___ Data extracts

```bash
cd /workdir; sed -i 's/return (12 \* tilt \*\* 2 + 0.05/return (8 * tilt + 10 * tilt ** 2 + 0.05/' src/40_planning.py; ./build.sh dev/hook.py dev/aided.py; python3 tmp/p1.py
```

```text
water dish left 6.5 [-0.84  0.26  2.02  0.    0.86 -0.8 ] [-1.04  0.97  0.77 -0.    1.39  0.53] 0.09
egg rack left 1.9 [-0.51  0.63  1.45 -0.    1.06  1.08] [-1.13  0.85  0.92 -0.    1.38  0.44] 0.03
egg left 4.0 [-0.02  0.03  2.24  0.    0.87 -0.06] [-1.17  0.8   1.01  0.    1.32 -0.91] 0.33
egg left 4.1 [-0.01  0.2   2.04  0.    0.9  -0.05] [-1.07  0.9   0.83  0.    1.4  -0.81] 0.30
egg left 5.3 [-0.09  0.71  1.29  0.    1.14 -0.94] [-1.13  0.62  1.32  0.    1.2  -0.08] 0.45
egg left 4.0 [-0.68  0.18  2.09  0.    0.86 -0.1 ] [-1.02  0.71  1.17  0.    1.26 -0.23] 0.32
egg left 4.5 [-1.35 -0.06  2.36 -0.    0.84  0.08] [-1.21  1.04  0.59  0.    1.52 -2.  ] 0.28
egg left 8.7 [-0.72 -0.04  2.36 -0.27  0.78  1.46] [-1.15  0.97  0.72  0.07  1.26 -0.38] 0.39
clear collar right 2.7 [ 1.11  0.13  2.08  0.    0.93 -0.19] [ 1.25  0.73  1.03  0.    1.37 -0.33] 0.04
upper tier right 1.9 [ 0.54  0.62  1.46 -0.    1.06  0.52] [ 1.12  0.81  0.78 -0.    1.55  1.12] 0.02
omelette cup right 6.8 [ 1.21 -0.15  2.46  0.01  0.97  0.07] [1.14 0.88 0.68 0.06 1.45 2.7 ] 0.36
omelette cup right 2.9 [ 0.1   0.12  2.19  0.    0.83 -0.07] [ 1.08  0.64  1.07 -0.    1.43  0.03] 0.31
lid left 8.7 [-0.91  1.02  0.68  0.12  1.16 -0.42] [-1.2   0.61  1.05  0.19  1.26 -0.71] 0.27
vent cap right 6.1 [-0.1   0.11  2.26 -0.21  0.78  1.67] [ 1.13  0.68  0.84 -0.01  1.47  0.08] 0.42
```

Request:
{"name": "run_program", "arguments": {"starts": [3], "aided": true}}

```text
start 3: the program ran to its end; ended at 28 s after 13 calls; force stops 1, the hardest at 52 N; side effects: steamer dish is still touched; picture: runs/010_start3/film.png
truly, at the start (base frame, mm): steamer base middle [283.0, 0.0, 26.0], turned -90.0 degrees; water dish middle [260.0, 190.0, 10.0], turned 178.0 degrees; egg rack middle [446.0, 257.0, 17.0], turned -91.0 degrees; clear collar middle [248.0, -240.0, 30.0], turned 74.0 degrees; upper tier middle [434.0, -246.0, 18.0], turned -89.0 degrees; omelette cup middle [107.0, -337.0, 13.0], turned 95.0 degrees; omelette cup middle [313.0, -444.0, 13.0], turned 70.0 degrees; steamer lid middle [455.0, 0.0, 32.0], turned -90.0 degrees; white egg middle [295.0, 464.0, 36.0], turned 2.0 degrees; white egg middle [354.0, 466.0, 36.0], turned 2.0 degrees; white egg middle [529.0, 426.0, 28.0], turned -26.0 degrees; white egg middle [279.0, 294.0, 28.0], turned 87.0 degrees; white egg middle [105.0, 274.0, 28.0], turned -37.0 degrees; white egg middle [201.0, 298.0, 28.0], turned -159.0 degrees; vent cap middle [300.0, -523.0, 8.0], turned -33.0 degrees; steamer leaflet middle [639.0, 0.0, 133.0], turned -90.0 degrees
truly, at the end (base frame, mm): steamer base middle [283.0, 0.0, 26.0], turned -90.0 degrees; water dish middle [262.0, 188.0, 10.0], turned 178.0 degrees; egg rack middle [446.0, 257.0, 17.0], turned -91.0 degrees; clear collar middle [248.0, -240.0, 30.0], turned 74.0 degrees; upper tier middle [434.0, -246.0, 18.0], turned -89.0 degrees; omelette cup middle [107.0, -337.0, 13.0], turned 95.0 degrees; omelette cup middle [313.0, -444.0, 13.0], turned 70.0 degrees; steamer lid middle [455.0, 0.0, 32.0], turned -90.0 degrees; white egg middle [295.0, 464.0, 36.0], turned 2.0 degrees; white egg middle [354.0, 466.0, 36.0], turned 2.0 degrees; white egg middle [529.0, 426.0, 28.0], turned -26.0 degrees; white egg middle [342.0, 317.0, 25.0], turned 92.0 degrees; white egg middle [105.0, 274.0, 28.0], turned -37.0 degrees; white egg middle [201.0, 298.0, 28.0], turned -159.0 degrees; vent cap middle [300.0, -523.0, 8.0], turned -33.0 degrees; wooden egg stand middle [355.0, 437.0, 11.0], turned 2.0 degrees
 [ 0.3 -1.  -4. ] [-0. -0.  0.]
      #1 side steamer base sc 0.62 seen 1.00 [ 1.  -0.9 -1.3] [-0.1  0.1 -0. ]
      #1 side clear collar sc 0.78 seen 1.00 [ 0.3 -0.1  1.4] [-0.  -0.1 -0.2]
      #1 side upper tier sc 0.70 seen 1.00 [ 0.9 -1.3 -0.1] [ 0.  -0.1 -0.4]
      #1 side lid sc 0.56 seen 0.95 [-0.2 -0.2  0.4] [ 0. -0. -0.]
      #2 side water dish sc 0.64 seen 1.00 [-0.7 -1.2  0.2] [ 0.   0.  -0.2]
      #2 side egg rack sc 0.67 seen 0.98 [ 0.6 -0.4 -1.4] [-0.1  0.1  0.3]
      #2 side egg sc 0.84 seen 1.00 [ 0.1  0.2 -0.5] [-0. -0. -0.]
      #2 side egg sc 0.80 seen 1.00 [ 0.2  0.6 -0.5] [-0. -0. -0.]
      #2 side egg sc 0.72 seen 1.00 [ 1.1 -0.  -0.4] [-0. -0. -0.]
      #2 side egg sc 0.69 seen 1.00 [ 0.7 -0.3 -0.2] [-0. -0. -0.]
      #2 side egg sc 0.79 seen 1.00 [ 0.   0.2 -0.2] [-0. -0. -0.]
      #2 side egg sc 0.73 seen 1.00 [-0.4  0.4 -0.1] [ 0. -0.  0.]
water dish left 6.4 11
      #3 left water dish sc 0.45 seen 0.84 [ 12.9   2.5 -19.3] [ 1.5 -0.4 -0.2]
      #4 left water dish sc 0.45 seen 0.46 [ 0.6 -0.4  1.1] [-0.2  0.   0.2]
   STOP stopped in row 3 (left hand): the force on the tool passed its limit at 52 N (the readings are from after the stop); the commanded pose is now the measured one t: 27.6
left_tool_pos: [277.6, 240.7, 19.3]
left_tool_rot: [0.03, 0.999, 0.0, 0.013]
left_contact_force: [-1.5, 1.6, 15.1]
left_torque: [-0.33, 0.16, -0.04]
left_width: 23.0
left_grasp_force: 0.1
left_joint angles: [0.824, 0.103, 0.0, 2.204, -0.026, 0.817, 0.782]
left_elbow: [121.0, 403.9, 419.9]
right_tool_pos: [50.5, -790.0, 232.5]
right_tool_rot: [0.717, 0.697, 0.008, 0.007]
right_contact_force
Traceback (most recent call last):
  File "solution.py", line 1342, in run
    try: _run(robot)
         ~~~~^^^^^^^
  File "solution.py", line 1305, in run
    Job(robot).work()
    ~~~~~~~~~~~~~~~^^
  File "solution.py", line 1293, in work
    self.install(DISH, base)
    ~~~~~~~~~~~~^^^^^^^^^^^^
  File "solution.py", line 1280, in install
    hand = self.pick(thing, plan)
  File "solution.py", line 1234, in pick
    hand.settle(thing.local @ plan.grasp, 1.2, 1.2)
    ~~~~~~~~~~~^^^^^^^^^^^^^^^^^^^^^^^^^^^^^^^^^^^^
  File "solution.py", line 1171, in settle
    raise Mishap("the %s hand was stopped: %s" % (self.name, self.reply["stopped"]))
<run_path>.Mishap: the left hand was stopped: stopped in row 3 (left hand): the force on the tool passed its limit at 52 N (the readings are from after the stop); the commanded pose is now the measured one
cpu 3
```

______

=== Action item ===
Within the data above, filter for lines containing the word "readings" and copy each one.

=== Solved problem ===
   STOP stopped in row 3 (left hand): the force on the tool passed its limit at 52 N (the readings are from after the stop); the commanded pose is now the measured one t: 27.6
<run_path>.Mishap: the left hand was stopped: stopped in row 3 (left hand): the force on the tool passed its limit at 52 N (the readings are from after the stop); the commanded pose is now the measured one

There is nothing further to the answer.